For a group $G$, and the set of bijections of a set $X$ written as $\mathrm{Sym}(X)$, a homomorphism $\varphi : G \rightarrow \mathrm{Sym}(X)$ is really a function of the form $\varphi : G \rightarrow (X \rightarrow X)$. Because $\varphi$ returns a function, $\varphi(g)$ is not a complete expression! You need to write $\varphi(g)(x)$ to get a complete expression.

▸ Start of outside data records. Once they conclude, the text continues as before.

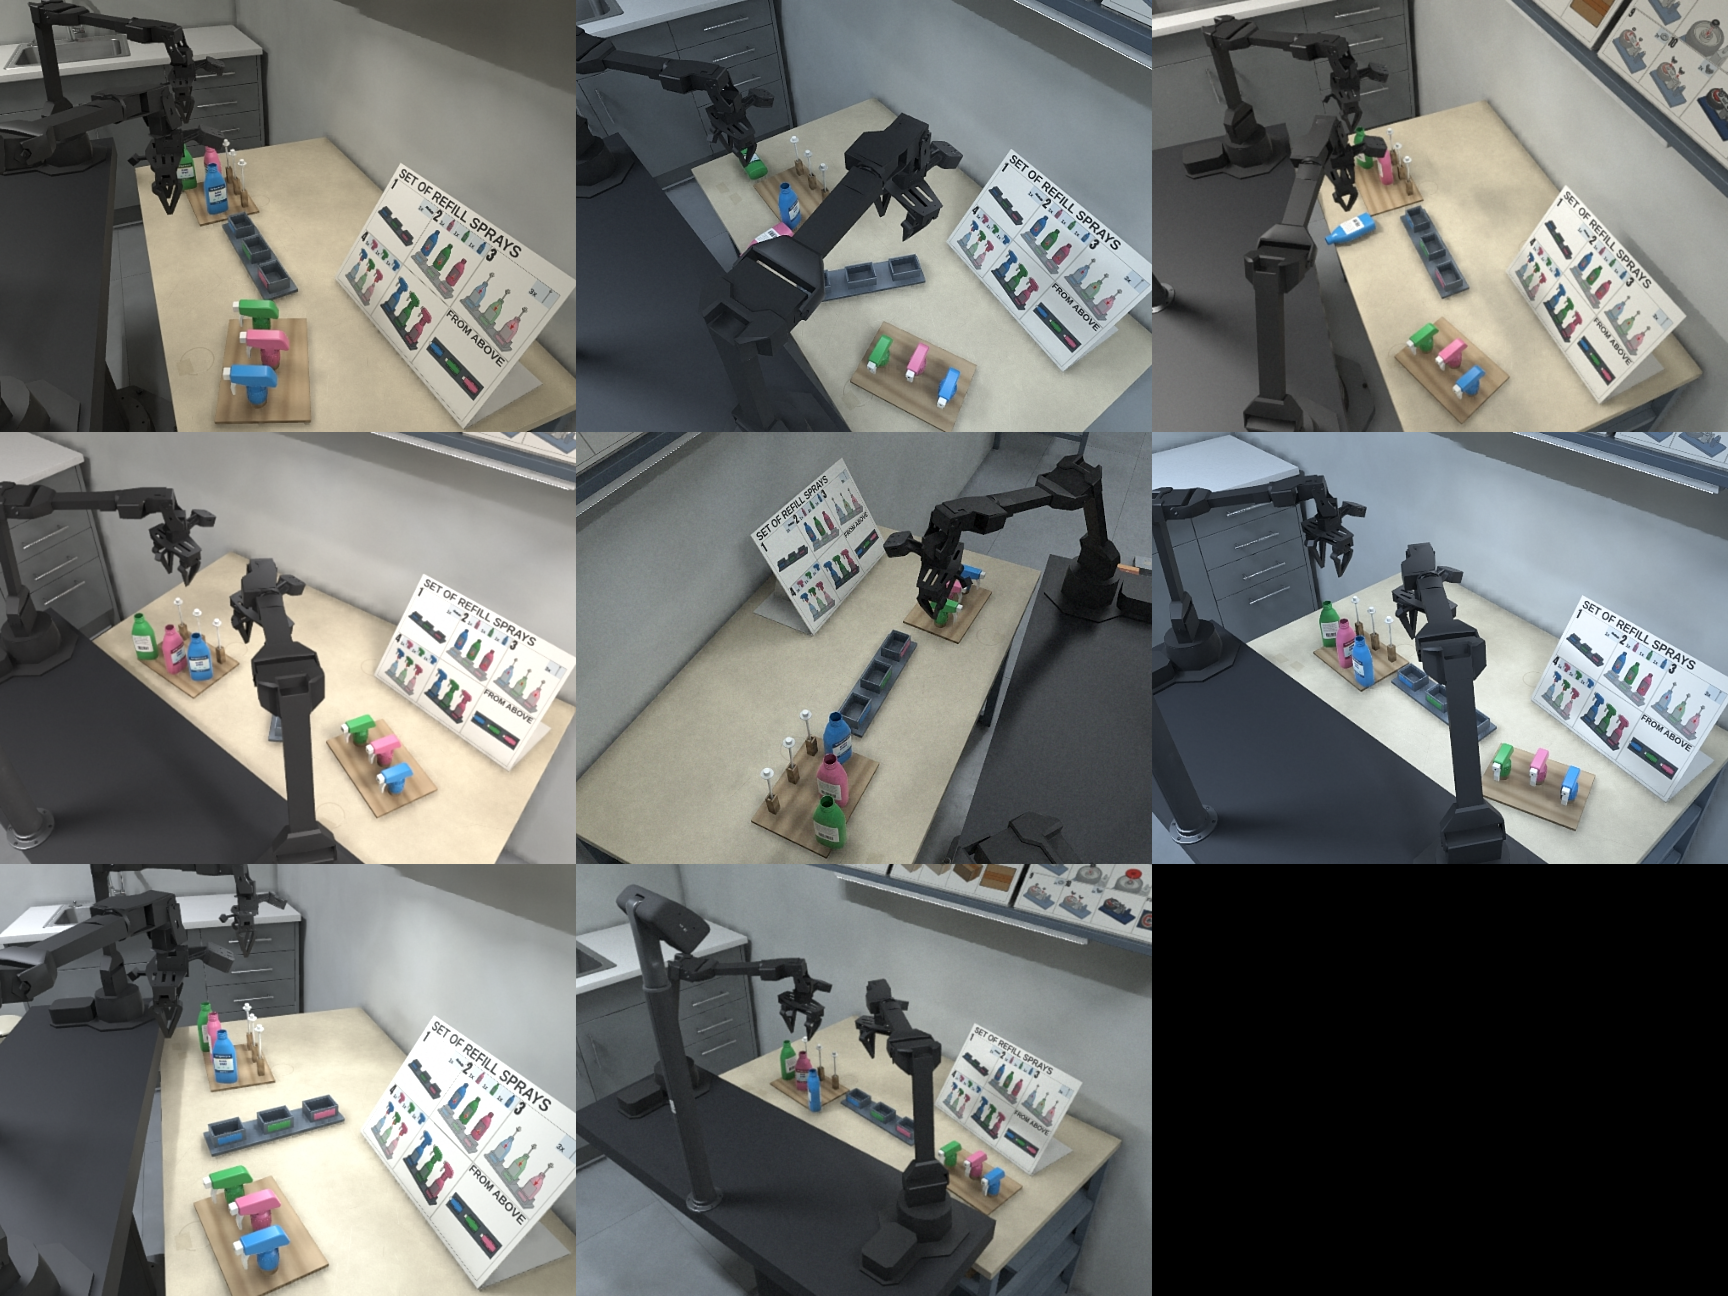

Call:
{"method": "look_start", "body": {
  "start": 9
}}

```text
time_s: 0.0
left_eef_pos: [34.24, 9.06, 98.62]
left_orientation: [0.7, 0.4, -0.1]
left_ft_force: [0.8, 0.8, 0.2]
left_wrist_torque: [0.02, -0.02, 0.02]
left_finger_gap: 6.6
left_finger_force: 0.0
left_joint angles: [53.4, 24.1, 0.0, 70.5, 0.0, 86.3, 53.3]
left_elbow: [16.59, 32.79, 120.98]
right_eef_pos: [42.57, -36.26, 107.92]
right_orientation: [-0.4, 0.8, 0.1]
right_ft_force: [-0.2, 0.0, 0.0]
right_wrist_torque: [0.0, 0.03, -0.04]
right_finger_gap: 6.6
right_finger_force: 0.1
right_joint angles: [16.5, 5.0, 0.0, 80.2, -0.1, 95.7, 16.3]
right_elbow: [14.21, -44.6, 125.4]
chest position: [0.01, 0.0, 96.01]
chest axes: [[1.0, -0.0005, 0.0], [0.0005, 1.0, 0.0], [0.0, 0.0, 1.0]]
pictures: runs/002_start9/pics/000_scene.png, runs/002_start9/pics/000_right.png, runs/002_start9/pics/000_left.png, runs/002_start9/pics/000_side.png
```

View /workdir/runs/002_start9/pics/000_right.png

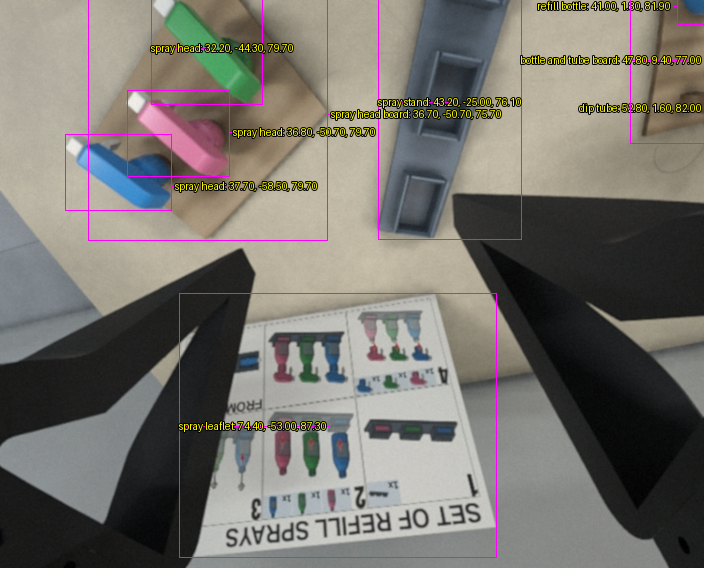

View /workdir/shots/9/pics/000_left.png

Because mathematicians don't really like thinking in terms of a sequence of functions, they decided to decurry the homomorphism of a group action into an operator.

A group action is an operator $\diamondsuit : G \times X \rightarrow X$ that acts like a homomorphism.

But what axioms do we need to specify "acts like a homomorphism"?

If $\diamondsuit$ is going to act like a homomorphism, then for any element $g \in G$, we better make sure $x \mapsto g \diamondsuit x$ acts like a homomorphism! For convenience sake, we're going to call the map $x \mapsto g \diamondsuit x$ just $f_g$... to signify that it's the map generated by the element $g$. A different $g'$ is going to produce a different map $f_{g'}$ which would look like $x \mapsto g'\diamondsuit x$.

First obvious property: a homomorphism better take the identity element to the identity function. So the map $(x \mapsto e \diamondsuit x) = x$. So we have our first axiom.

A group action is an operator $\diamondsuit : G \times X \rightarrow X$ such that

  1. $e \diamondsuit x = x$

  2. ...and something else.

What's the second homomorphism property? That the group product transfers to the composition of function. So $f_g \circ f_h = f_{gh}$ Because we previously defined our notation such that $f_g = g \diamondsuit x$, $f_h = h \diamondsuit x$, $f_{gh} = gh \diamondsuit x$...

A group action is an operator $\diamondsuit : G \times X \rightarrow X$ such that

  1. $e \diamondsuit x = x$

  2. $g \diamondsuit (h \diamondsuit x) = gh \diamondsuit x$

Tadaaah! That's why we define a group action the way we do. The end.